HORSENECK BEACH by Peter Nolan Smith

The morning after my senior prom I drove my date down to Horseneck Beach in my VW Beetle. My schoolmates were having a beer bash, but I couldn’t find them in the dunes and Patti suggested that we cruise the beach road.

“Maybe they went someplace more secluded.” The junior’s blondish brown air was sweeping back from her face. The sunroof was open and air smelled of ocean.

“Did anyone tell you that you look like Faye Dunaway?”

“You’re joking?” Patti had accepted my invitation to the prom after I had broken up with my high school sweetheart. I had no idea where Kyla was today.

“Maybe not her age, but something like her if she was 17.”

“I loved THE THOMAS CROWN AFFAIR.” The diamond heist movie had been set in Boston.

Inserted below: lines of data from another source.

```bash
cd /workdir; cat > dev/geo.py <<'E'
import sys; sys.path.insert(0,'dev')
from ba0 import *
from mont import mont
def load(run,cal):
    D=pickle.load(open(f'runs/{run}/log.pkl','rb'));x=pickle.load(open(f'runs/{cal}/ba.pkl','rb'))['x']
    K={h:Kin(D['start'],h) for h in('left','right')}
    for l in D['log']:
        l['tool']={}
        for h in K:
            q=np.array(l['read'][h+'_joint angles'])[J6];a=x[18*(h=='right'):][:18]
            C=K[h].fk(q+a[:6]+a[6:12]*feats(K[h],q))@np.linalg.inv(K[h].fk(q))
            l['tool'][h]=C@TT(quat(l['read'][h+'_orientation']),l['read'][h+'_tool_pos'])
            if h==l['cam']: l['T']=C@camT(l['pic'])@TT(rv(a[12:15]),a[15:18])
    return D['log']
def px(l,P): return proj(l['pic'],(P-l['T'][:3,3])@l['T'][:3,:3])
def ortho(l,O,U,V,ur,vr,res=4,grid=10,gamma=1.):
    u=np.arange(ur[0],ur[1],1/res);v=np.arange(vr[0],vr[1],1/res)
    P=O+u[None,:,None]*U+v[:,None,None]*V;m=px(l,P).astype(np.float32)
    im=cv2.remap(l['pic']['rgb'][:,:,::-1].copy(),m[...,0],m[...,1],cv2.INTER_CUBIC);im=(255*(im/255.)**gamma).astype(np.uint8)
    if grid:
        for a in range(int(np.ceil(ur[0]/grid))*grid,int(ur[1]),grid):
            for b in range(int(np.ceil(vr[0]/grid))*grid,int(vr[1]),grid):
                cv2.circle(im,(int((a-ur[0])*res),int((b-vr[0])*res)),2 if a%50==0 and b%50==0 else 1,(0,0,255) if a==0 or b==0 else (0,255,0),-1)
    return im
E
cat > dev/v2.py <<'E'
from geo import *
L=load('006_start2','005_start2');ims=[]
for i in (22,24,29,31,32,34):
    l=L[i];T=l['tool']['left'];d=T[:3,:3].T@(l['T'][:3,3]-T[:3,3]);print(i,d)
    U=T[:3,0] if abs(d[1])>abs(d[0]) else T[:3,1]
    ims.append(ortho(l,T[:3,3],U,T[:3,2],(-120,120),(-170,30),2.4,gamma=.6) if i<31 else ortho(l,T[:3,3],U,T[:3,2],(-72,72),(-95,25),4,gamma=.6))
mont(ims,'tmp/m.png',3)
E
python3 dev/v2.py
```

“Me too, especially the dune buggy scene, where Steve McQueen blasts over the beach. You know that buggy was just a modified VW?”

“No, I didn’t know that.”

“I bet if I let out some of the air from the tires, we could ride on the beach.” I pulled to the side of the road.

“You think that’s a good idea?” Patti was a junior at the local Catholic girls school with my sister. She both had good girl reputation.

“What’s the worse thing that can happen?”

“We turn over and die.”

“I’m no Steve McQueen, but we’re not dying today.”
I got out of the car and deflated the tires. Getting back behind the wheel I asked, “Are you ready?”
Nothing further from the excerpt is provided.